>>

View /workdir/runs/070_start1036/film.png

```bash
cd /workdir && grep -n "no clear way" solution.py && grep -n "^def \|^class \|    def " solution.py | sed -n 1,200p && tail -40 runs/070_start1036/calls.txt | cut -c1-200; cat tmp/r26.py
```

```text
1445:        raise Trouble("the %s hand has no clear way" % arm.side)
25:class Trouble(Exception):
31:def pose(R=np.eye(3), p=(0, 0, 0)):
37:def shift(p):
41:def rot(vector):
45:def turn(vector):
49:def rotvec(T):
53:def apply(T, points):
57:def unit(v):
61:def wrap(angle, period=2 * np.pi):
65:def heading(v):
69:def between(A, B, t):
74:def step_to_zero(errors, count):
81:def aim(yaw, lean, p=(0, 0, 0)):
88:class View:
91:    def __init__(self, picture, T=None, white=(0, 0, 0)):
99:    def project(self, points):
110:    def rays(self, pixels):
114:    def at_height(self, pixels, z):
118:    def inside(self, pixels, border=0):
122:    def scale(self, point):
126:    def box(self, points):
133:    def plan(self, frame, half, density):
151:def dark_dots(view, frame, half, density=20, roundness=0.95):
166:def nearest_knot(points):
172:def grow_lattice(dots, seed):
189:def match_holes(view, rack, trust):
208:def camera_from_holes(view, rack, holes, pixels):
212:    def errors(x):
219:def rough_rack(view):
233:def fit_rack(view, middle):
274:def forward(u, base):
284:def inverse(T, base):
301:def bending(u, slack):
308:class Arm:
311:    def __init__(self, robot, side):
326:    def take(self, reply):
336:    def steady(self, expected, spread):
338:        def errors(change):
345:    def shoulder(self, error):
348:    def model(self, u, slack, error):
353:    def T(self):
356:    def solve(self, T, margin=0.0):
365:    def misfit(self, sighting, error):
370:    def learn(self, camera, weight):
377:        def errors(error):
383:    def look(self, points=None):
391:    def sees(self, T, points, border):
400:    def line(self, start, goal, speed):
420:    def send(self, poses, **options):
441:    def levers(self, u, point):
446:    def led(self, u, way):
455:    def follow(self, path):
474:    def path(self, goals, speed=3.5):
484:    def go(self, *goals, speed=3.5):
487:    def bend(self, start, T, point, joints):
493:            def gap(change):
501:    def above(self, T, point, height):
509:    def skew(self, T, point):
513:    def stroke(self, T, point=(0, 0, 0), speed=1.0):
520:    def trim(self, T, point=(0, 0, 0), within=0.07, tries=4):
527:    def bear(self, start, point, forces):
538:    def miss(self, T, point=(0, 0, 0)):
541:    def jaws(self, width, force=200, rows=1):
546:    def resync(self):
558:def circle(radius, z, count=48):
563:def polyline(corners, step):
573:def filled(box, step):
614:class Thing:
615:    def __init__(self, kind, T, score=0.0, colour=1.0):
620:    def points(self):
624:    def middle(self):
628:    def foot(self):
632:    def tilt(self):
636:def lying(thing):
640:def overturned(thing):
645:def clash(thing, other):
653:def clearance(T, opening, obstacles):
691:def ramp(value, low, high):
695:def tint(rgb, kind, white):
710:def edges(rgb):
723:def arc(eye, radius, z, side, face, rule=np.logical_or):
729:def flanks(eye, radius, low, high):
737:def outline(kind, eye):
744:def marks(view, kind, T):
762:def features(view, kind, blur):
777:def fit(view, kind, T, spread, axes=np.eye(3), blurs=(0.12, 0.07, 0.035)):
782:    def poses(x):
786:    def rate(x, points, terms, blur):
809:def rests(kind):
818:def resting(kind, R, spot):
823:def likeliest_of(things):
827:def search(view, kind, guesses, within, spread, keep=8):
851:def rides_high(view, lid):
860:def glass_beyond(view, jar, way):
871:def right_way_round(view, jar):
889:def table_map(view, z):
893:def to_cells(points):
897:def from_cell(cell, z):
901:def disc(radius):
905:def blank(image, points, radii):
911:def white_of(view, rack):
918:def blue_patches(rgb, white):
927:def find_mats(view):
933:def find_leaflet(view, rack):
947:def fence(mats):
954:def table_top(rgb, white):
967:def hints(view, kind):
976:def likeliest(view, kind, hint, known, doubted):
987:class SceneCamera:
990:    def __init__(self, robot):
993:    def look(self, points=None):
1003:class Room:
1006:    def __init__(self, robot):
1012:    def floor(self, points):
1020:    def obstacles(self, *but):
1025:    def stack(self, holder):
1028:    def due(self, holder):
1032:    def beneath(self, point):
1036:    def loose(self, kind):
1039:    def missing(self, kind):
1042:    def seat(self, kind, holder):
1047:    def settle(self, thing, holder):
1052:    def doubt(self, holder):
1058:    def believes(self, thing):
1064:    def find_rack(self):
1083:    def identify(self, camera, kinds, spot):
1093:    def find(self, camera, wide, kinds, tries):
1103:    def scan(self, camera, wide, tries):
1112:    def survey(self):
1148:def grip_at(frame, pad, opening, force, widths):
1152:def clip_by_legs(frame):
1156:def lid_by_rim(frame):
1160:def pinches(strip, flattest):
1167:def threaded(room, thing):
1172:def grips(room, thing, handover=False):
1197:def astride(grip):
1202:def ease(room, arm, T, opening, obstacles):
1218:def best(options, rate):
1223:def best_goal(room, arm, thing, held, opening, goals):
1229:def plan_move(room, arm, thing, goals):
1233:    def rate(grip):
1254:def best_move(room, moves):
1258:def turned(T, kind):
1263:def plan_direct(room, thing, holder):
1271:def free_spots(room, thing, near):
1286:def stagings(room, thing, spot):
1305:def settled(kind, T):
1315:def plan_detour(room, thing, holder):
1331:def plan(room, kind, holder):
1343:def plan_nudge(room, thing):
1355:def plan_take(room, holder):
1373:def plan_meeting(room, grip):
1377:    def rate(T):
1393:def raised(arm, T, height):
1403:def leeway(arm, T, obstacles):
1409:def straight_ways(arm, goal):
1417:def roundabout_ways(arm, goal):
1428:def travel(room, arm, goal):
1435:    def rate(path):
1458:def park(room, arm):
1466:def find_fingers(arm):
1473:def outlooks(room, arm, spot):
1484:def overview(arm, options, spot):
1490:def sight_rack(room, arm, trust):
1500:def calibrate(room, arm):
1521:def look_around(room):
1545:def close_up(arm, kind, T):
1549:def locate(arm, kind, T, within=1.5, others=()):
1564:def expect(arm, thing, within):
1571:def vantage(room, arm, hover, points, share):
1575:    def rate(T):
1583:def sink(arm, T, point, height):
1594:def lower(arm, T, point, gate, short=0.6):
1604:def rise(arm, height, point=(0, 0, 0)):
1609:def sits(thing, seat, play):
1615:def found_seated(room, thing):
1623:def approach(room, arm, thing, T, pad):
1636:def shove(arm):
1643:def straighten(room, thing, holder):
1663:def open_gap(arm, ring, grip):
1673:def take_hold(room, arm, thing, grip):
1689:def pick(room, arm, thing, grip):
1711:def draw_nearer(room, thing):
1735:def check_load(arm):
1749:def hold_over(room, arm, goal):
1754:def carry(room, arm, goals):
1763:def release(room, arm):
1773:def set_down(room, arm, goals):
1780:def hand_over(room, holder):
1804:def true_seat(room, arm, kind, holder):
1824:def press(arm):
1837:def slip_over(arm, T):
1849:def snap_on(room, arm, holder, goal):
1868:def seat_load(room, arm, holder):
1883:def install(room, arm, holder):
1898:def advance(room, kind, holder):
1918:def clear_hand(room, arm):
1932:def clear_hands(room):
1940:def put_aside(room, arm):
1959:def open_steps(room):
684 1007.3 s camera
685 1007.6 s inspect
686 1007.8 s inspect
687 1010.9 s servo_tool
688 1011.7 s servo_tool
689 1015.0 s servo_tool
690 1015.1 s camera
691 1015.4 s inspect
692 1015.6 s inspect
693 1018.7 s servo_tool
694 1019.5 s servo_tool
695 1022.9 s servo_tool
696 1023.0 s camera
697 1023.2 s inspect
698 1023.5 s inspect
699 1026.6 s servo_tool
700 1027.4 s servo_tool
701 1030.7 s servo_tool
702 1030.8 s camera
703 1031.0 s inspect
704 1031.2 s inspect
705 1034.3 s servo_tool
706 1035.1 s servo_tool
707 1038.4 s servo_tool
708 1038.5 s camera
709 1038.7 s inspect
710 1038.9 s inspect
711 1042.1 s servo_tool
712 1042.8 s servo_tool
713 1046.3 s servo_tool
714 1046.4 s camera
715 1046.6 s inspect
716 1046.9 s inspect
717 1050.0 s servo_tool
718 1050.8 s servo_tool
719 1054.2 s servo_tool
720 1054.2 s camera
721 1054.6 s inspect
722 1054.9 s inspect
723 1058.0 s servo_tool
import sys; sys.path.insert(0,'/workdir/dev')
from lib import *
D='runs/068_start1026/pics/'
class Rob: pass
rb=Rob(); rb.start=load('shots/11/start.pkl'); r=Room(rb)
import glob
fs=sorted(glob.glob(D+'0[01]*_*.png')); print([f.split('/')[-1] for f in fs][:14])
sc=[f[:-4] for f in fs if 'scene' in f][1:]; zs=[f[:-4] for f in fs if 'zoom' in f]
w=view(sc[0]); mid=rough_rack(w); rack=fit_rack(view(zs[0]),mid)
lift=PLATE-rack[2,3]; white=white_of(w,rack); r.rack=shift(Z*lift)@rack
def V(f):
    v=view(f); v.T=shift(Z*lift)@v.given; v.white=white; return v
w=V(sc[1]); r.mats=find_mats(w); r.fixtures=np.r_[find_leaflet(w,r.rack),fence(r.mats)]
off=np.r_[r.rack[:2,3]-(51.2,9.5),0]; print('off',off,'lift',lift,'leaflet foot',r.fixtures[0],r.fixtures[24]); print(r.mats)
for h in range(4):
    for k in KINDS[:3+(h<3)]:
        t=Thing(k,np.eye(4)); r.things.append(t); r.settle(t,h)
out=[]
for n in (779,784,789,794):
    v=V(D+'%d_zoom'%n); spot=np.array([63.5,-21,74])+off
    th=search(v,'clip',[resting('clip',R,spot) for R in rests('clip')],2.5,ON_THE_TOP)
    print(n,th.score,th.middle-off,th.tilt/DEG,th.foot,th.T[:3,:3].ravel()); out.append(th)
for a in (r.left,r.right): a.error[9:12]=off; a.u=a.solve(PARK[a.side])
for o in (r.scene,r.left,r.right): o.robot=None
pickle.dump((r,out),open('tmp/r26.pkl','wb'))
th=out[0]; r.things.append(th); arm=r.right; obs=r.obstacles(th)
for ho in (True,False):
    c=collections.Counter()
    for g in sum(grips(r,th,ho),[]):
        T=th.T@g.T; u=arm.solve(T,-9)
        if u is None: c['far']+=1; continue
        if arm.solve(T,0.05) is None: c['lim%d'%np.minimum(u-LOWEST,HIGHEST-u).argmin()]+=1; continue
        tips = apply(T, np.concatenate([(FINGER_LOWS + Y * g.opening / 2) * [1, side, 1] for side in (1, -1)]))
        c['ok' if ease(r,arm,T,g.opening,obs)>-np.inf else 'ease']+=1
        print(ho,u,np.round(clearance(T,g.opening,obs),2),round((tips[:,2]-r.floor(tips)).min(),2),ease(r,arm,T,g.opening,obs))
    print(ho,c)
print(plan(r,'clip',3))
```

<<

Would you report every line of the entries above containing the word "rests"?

809:def rests(kind):
    th=search(v,'clip',[resting('clip',R,spot) for R in rests('clip')],2.5,ON_THE_TOP)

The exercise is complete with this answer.